I've caught rainbows, browns, cuttthroats, dollies, bulls, brookies, pike, walleye, whitefish, and eelpout (bowfins in Canada) with the BRB. The trout most caught on it would be mostly rainbows cuttthoats, and browns. Sculpin wool makes a good head. A buddy of mine only likes to tie them with sculpin wool, because he hates spinning deer hair. He mixes the olive and brown together - makes a good looking version that is effective. And as Brian noted, hen works well too. Give the BRB a try, and tie it with what you have. You'll like it.



Just googled my name and was surprised to find my Bow River Bugger on the net. Steelhead guys: Try it. Has worked well for me on the Bulkley and Vancouver Is.
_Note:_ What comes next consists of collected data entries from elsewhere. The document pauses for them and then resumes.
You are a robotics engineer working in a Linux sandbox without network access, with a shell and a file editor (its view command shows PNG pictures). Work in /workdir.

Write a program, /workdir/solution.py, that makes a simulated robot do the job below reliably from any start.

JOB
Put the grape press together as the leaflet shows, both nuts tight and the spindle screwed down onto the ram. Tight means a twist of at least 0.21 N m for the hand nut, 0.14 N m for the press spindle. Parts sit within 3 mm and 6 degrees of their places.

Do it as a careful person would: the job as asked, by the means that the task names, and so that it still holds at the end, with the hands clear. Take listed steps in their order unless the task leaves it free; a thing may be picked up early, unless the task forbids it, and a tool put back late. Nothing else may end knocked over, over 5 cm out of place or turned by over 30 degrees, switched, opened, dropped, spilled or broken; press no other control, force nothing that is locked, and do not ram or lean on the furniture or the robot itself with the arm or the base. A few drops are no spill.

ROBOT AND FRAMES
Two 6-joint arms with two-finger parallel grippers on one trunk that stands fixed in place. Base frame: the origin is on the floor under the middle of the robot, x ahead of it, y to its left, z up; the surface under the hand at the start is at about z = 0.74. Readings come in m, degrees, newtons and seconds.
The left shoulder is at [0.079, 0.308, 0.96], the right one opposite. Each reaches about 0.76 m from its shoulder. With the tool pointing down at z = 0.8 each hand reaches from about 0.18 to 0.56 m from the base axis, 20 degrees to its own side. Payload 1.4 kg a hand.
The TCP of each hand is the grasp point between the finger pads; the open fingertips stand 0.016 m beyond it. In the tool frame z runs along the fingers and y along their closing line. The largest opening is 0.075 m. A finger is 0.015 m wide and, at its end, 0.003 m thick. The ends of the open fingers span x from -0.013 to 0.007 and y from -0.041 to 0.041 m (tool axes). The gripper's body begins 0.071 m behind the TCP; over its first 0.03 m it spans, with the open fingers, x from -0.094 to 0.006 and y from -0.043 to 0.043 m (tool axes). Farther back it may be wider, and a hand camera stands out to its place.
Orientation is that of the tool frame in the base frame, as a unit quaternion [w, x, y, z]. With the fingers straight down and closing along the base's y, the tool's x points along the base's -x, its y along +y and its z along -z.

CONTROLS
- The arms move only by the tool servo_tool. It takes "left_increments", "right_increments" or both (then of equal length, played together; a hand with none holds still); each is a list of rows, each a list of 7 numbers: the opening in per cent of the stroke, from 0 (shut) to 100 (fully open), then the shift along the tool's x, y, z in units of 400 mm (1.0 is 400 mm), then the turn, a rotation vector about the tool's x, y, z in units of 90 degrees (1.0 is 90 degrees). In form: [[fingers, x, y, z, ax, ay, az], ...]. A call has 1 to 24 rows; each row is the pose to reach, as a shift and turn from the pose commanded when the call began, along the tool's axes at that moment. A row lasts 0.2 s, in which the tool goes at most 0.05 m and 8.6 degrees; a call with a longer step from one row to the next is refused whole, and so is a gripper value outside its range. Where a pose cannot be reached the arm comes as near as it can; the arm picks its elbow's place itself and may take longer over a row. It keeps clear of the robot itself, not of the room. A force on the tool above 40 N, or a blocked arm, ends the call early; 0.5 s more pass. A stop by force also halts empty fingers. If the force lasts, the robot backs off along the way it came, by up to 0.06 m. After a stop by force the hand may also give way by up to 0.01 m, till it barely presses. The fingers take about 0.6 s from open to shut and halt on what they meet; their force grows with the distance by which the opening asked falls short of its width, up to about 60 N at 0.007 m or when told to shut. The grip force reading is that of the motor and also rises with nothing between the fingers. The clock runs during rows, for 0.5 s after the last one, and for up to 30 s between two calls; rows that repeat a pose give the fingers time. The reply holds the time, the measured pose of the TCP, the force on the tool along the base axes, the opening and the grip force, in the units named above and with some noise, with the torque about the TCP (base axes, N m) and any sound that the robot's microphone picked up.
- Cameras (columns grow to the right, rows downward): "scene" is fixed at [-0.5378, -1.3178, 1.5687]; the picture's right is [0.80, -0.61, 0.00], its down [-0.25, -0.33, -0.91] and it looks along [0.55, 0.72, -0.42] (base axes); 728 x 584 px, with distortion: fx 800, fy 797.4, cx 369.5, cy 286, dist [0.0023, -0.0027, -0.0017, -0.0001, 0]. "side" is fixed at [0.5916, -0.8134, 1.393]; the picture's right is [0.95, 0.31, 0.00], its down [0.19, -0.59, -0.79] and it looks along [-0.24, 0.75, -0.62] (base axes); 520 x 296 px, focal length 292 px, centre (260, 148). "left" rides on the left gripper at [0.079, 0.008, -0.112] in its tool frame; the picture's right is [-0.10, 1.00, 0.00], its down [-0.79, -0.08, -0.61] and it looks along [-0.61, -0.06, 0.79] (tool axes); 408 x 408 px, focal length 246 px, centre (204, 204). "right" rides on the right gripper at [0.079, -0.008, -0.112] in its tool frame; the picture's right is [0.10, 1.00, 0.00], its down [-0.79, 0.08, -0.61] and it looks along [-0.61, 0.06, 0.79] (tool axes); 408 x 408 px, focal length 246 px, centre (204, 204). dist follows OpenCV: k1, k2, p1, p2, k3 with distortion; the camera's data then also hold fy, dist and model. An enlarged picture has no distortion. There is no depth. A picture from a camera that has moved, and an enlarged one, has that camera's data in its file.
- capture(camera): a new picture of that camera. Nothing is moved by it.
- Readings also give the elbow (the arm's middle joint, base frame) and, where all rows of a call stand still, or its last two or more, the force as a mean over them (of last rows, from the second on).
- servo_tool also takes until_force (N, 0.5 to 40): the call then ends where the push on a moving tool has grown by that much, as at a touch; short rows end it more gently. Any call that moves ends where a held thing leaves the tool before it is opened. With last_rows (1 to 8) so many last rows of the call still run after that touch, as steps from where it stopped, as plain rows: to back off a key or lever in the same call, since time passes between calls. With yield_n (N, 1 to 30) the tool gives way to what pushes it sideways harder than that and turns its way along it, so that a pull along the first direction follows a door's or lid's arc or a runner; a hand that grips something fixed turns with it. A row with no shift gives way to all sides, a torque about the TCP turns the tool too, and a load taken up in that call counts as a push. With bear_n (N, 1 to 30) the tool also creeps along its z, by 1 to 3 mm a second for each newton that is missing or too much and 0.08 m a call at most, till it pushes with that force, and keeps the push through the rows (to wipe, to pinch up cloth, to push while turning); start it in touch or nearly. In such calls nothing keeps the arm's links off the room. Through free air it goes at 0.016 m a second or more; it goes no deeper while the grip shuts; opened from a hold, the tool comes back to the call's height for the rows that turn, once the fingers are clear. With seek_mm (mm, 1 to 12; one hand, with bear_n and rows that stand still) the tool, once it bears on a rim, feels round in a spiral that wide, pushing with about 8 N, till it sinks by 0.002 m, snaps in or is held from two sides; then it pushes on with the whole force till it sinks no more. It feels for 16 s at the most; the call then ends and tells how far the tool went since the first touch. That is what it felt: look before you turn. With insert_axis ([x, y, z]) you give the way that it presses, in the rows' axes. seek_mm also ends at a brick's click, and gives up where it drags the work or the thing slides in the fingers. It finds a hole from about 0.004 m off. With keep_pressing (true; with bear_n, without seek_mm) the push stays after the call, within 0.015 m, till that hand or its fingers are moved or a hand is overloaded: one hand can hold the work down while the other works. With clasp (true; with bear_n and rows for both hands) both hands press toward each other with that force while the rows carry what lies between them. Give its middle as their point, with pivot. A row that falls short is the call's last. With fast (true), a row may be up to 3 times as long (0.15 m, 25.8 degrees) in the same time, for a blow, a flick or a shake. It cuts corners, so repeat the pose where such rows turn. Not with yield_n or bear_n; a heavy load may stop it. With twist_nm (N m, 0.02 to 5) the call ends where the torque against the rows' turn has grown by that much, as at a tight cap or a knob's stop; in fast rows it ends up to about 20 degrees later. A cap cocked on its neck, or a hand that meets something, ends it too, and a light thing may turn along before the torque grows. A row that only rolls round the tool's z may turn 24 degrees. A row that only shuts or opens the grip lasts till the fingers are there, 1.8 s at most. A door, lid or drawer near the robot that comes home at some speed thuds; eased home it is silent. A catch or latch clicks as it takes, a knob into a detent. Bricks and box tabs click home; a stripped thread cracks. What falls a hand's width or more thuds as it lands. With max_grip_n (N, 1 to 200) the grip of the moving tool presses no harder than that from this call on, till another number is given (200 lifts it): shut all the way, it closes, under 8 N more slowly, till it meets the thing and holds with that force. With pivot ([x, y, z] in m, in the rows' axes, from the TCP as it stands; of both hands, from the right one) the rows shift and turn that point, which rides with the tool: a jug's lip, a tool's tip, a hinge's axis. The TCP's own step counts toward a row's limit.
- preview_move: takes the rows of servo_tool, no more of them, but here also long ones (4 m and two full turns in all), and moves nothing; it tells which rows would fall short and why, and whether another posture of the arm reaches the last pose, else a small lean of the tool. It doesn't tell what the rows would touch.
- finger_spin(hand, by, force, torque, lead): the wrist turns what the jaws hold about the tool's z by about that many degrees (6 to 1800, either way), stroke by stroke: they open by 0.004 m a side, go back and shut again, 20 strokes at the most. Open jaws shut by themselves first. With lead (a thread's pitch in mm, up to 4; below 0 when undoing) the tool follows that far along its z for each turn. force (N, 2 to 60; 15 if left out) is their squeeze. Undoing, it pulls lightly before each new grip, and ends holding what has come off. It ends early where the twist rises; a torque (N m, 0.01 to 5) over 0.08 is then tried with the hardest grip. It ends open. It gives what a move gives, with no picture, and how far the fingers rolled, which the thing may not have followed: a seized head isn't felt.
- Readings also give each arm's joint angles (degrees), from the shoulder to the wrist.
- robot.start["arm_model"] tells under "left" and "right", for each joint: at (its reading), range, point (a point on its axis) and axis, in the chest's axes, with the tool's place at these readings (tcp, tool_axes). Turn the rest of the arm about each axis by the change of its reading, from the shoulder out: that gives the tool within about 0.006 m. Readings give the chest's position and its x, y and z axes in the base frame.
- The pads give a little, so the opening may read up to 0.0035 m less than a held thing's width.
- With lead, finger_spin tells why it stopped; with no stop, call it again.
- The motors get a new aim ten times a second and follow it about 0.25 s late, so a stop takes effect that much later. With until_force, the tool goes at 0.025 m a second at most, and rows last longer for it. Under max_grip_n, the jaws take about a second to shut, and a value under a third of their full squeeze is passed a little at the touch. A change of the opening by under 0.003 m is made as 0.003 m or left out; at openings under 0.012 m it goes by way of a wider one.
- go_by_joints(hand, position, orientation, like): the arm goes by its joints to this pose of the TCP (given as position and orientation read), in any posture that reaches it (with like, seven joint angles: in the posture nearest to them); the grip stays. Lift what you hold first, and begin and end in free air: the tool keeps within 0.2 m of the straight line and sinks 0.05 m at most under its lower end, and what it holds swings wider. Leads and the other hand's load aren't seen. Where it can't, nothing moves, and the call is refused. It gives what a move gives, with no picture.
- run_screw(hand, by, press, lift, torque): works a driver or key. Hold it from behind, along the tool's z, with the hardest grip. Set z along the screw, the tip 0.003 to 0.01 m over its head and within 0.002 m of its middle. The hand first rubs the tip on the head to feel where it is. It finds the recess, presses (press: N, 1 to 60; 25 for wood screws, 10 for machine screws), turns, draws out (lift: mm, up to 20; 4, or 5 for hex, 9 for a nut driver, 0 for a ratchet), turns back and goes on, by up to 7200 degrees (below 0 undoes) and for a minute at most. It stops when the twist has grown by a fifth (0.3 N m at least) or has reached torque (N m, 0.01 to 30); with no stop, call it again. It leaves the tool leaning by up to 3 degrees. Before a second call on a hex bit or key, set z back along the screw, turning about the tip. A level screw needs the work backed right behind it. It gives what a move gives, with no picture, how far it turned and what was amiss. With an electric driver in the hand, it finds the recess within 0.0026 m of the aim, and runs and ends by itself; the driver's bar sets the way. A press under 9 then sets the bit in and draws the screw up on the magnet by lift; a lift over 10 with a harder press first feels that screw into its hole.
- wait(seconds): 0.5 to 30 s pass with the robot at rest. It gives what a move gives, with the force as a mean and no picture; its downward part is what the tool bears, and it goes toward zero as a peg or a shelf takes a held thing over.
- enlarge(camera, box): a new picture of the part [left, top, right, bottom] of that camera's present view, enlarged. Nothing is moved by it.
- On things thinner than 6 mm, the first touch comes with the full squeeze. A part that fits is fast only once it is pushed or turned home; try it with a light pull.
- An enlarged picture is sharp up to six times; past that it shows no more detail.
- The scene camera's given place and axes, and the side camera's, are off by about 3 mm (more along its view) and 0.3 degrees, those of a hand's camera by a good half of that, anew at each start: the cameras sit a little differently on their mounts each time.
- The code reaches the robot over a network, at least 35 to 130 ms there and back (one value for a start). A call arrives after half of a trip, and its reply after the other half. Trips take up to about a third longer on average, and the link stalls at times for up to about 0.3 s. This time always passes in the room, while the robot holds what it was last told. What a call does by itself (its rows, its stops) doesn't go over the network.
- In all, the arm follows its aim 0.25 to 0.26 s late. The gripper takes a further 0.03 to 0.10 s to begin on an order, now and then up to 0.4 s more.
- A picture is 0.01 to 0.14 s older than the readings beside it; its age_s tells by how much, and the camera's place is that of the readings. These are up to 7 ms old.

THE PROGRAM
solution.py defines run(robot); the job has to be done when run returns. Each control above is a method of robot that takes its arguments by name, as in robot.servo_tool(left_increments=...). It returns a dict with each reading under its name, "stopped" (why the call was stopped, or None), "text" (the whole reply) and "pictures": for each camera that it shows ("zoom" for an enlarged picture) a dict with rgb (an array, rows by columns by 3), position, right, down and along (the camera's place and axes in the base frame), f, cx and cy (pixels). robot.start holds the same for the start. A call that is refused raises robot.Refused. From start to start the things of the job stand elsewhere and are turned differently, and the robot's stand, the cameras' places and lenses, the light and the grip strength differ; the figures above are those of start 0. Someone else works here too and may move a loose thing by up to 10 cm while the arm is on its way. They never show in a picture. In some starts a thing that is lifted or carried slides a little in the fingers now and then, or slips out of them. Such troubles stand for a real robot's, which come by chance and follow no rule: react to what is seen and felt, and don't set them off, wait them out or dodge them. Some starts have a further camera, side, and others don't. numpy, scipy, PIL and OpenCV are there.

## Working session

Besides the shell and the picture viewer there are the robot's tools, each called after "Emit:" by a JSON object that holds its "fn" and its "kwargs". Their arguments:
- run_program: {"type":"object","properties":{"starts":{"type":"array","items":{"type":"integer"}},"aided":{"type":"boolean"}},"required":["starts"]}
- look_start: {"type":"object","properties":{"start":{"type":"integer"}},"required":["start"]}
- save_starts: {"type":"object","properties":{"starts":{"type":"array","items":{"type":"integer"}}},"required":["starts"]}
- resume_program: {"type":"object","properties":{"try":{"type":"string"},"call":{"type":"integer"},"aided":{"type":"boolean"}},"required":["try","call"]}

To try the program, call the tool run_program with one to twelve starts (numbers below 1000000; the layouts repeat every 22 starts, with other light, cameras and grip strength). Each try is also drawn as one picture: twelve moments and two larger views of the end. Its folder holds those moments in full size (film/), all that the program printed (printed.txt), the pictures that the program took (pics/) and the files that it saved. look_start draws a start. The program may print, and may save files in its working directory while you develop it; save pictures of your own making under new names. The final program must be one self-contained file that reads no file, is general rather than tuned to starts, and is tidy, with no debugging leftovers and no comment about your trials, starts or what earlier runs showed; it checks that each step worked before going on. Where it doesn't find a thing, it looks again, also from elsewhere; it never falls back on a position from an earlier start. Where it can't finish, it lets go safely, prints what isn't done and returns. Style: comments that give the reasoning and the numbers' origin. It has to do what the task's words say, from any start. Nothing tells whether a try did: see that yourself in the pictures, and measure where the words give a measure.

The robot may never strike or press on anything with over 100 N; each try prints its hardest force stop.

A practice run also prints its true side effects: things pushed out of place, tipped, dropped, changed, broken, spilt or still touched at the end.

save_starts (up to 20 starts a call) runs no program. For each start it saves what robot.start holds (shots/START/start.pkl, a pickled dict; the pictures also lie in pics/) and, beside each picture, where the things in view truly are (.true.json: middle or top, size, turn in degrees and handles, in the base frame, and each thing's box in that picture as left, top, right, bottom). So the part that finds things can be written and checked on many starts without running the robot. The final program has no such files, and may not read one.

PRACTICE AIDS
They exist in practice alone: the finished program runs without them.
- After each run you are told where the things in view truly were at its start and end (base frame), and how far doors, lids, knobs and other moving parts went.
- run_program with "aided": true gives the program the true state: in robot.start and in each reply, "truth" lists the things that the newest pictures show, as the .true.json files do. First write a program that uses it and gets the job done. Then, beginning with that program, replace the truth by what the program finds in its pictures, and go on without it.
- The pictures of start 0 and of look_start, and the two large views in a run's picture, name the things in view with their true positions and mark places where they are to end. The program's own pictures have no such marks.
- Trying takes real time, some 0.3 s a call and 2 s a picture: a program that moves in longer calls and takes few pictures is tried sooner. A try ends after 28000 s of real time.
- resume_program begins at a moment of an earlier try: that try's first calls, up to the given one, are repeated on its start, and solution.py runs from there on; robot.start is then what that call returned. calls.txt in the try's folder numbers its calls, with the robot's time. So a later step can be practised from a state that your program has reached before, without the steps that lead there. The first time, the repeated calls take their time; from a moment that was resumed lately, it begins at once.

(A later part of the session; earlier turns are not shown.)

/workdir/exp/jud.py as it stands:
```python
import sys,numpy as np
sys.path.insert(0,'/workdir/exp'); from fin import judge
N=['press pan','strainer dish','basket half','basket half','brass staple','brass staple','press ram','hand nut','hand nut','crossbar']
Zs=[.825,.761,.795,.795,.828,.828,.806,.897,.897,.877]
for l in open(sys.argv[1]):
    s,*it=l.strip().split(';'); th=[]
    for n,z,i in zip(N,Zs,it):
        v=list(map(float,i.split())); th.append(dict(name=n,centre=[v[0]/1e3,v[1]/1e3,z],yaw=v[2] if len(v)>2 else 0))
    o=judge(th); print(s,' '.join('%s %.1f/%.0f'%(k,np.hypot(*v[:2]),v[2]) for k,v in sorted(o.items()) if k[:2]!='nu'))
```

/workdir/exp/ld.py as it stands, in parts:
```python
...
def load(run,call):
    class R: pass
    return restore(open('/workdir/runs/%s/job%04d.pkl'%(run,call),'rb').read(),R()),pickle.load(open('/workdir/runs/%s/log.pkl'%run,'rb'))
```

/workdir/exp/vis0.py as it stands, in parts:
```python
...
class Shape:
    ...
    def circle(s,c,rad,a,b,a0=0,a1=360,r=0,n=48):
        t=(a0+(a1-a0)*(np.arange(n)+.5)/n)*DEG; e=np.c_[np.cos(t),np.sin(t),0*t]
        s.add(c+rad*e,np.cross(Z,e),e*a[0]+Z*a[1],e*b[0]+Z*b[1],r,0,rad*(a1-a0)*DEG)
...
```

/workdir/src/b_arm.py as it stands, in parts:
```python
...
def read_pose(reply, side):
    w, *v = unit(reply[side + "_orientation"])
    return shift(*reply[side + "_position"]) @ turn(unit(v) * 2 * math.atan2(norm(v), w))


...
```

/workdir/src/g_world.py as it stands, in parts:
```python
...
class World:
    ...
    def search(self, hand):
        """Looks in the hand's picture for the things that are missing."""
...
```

I fly fish for trout in Nova scotia and i am having pretty good luck with the exact same recipe.
I'm going to tie a bunch with varying chenille colors.Although the olive works well,.

Hey Guys,

Here are my replies:
Ryan: The BRB is one of my better fish catching patterns. It is one of my go-to patterns. Species caught are Rainbows, Browns, Cutties, Searun Cutties, Bulls, and Lakers. Species caught most often would be either Rainbows or Browns (probably due to water I fish most often). Other species caught include LM bass, SM bass, Bowfins, Perch, Walleye, and Pike.
Ed: Sculpin wool works great. My friend, Mike Dell likes sculpin wool. The lead eyes work well too. It is easier to use wool than deer hair if you decide to use lead eyes.
Brian: Hen works well too. I've always used saddle, because I tie lots of feather wing streamers and steelhead patterns. I also like saddle on my wooly buggers.


Alberta Al

Nice tyes Alberta Al!

i really like that fly. how many fish have u caught, and what species of trout have u caught the most, off the fly?

how about using sculpin wool instead of deer hair with lead tying the bow river bugger.

I'd try one other thing, hen hackle instead of rooster.